Em poucos meses empresas foram criadas, milhares de cartuchos produzidos, e muitas e muitas “versões nacionais” de consoles apareceram, como o Dynavision, Top Game ou Plyvox. Versões compatíveis com os cartuchos dos originais e replicados na cara dura. Como o caso do “Dactari”, console da Sayfi Computadores cujo dono falava com todas as letras em uma matéria citada no livro: “Desmontamos o Atari e analisamos como funciona. Alguns componentes mandamos fazer aqui, os chips serão feitos por uma empresa americana. Nossa política é igual à dos japoneses: nada se cria, tudo se copia. Se deu certo com eles, por que não daria conosco?”. Não por acaso, quando finalmente chegou oficialmente ao Brasil o slogan da Atari sobre o seu console era “O Atari da Atari”.

O livro divide capítulos para quatro consoles principais e suas “famílias”, o Atari 2600, Odyssey, Intellivision e Colecovision. Outro fato interessante citado na obra são os nomes que os jogos nacionalizados ganhavam. “Pitfall!” virou “Pantanal”, “Kaboom” seria “T.N.T.” e “Freeway” se tornou “BR 101”. A adaptação aos gostos nacionais ia mais longe em alguns casos.
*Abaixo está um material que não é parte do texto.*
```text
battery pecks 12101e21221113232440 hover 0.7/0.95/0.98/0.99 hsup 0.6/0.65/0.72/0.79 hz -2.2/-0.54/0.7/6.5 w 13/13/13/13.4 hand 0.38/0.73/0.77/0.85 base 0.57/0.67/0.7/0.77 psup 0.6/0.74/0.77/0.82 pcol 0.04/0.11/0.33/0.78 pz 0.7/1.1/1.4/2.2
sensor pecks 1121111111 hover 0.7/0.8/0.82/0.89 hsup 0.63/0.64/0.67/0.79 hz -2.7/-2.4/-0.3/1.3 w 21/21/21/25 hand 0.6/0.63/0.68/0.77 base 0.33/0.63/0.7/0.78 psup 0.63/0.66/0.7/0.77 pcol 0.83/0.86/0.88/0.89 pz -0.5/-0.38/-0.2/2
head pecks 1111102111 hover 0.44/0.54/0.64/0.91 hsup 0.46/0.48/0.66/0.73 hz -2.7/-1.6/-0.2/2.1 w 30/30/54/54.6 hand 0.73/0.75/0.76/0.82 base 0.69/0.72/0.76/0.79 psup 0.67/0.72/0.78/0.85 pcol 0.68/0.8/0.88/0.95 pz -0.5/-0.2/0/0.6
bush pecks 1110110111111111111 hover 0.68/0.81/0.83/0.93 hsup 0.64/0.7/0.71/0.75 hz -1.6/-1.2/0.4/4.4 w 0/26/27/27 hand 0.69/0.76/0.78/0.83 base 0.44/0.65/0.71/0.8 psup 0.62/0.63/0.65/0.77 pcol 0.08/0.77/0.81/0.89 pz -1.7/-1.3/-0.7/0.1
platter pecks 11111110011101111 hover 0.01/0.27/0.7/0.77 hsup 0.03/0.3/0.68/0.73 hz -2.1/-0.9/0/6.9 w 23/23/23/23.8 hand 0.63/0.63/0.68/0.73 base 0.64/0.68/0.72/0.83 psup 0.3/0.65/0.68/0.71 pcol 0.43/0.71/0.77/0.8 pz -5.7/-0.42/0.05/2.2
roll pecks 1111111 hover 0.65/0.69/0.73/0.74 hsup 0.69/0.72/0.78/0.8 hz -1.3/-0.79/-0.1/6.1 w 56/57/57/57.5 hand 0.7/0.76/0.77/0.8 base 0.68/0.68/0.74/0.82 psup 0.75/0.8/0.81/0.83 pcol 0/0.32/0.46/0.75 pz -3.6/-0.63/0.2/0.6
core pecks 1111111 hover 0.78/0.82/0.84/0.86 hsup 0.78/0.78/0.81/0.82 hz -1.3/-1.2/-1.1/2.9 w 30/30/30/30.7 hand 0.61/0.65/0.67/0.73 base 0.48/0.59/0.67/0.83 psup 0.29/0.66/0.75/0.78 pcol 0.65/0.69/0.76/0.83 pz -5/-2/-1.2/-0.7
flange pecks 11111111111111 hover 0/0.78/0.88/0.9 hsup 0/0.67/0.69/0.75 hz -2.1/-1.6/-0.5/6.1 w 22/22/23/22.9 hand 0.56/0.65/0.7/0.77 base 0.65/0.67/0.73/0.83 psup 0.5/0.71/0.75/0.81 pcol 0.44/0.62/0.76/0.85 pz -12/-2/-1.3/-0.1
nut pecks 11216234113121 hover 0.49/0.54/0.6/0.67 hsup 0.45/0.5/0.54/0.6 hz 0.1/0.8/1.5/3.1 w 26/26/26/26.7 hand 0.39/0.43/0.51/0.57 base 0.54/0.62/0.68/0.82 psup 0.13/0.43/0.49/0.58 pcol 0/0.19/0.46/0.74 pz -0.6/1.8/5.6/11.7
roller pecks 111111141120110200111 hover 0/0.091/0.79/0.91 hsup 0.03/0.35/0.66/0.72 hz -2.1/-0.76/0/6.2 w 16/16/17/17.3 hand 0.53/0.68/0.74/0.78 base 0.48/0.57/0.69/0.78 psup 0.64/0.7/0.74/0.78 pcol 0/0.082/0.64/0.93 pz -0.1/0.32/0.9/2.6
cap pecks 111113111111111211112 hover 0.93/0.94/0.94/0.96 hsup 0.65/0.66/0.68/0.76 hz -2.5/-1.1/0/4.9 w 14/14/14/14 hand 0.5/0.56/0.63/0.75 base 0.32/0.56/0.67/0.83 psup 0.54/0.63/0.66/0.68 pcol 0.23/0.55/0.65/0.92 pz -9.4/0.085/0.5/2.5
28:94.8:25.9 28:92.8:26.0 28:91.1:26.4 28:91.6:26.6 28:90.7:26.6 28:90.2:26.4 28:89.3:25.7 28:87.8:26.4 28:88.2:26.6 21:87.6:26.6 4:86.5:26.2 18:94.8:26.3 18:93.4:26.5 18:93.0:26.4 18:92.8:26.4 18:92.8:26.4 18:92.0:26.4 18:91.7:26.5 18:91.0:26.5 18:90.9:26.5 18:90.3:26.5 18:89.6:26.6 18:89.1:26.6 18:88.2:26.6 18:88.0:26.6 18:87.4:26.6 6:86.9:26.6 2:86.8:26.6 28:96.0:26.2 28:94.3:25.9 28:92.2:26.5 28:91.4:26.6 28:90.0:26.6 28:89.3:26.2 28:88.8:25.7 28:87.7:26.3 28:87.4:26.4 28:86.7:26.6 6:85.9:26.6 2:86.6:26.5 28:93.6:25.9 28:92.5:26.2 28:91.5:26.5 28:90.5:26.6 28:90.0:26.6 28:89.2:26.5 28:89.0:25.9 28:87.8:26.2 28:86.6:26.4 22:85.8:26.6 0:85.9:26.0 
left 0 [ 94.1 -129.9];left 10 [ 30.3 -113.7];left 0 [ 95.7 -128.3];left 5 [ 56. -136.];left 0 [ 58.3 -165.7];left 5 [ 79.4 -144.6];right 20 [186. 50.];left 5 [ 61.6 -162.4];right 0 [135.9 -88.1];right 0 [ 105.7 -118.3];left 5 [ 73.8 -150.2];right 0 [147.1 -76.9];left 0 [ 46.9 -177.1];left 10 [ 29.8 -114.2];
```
O título importado “Pick Axe Pete” do Odyssey se tornou “Didi na Mina Encantada!” no Brasil, capitalizando no sucesso do filme “Os Trapalhões na Serra Pelada”.

“1983: O Ano dos Videogames no Brasil” se apoia em informações de blogs e fóruns de games. Apesar de à primeira vista a internet não ser a fonte mais fidedigna de dados, elas se mostram uma fonte valiosa de dados mantidos por entusiastas. Mesmo assim, a obra tem o cuidado de tirar a maior parte de suas fontes de reportagens de jornais e revistas do período e traz ilustrações com ar de “direto do túnel do tempo” de consoles, cartuchos, jogos e anúncios da época.

O livro se concentra em 1983 e 1984, mas faz falta um breve posfácio sobre que fim essas empresas e parcerias levaram nos próximos anos. A obra adota um tom bem direto e informativo, se concentrando em datas e nomes. Também seria muito bem vinda alguma espécie de tabela para melhor organizar a miríade de clones e empresas mencionadas no livro.

É difícil terminar de ler “1983: O Ano dos Videogames no Brasil” e não constatar como em certos aspectos o mercado de videogames retrocedeu no país. Os tempos são outros hoje, claro, e por mais que o mercado fosse empurrado pela “esperteza” das cópias nacionais é uma pena vermos como os games perderam espaço. Basta vermos as propagandas do Atari na televisão as enormes vendas nos magazines quando hoje elas são parcas, em grande parte devido às cargas tributárias. O livro até mesmo menciona o que talvez seja a primeira representação de um nerd em uma novela brasileira, com José Wilker em 1984 interpretando um entusiasta em novidades tecnológicas que possuía um Atari 2600 e robô-mordomo chamado Alcides em “Transas e Caretas”.

“1983: O Ano dos Videogames no Brasil” vai além do saudosismo de quem viveu essa época, e retrata um momento no qual a nação parecia apaixonada pelos videogames. Dizem que o Brasil é o país sem memória, e daí que vem a importância de registros como esse que não só protegem a nossa história como mostram como os videogames fazem parte dela também.